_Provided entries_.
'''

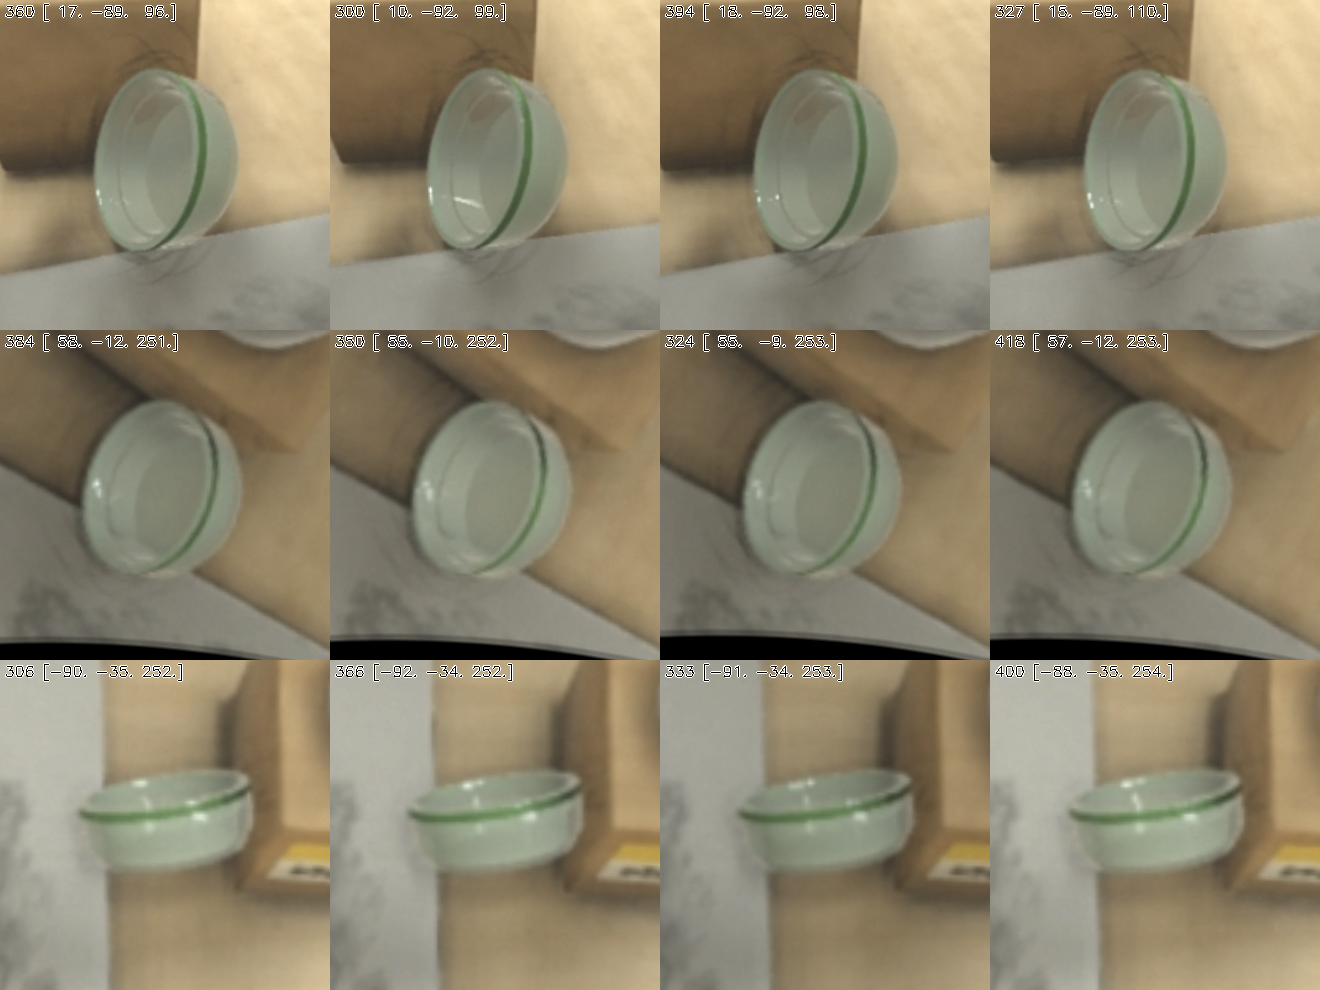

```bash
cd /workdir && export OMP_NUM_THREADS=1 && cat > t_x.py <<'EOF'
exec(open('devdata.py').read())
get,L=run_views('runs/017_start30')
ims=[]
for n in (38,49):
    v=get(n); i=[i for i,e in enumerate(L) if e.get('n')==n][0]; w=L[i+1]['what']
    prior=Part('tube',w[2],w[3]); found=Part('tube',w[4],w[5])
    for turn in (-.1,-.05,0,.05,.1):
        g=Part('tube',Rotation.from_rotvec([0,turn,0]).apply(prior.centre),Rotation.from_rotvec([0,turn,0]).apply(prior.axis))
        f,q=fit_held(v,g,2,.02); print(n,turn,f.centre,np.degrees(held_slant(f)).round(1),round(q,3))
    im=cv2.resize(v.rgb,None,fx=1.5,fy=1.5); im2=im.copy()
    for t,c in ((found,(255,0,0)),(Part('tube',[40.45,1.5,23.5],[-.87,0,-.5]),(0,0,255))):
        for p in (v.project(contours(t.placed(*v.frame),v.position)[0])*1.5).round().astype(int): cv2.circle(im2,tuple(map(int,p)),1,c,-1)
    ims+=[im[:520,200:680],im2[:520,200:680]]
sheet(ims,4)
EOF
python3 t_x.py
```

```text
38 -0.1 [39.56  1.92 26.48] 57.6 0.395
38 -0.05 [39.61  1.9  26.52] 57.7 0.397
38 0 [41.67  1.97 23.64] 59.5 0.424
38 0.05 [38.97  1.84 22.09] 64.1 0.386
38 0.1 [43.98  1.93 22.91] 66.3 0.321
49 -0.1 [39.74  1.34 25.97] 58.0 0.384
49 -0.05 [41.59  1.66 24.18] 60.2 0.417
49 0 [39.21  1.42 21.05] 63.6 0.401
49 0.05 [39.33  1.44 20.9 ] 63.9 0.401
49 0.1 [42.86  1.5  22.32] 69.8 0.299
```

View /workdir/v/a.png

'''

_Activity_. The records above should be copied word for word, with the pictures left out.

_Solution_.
```bash
cd /workdir && export OMP_NUM_THREADS=1 && cat > t_x.py <<'EOF'
exec(open('devdata.py').read())
get,L=run_views('runs/017_start30')
ims=[]
for n in (38,49):
    v=get(n); i=[i for i,e in enumerate(L) if e.get('n')==n][0]; w=L[i+1]['what']
    prior=Part('tube',w[2],w[3]); found=Part('tube',w[4],w[5])
    for turn in (-.1,-.05,0,.05,.1):
        g=Part('tube',Rotation.from_rotvec([0,turn,0]).apply(prior.centre),Rotation.from_rotvec([0,turn,0]).apply(prior.axis))
        f,q=fit_held(v,g,2,.02); print(n,turn,f.centre,np.degrees(held_slant(f)).round(1),round(q,3))
    im=cv2.resize(v.rgb,None,fx=1.5,fy=1.5); im2=im.copy()
    for t,c in ((found,(255,0,0)),(Part('tube',[40.45,1.5,23.5],[-.87,0,-.5]),(0,0,255))):
        for p in (v.project(contours(t.placed(*v.frame),v.position)[0])*1.5).round().astype(int): cv2.circle(im2,tuple(map(int,p)),1,c,-1)
    ims+=[im[:520,200:680],im2[:520,200:680]]
sheet(ims,4)
EOF
python3 t_x.py
```

```text
38 -0.1 [39.56  1.92 26.48] 57.6 0.395
38 -0.05 [39.61  1.9  26.52] 57.7 0.397
38 0 [41.67  1.97 23.64] 59.5 0.424
38 0.05 [38.97  1.84 22.09] 64.1 0.386
38 0.1 [43.98  1.93 22.91] 66.3 0.321
49 -0.1 [39.74  1.34 25.97] 58.0 0.384
49 -0.05 [41.59  1.66 24.18] 60.2 0.417
49 0 [39.21  1.42 21.05] 63.6 0.401
49 0.05 [39.33  1.44 20.9 ] 63.9 0.401
49 0.1 [42.86  1.5  22.32] 69.8 0.299
```

View /workdir/v/a.png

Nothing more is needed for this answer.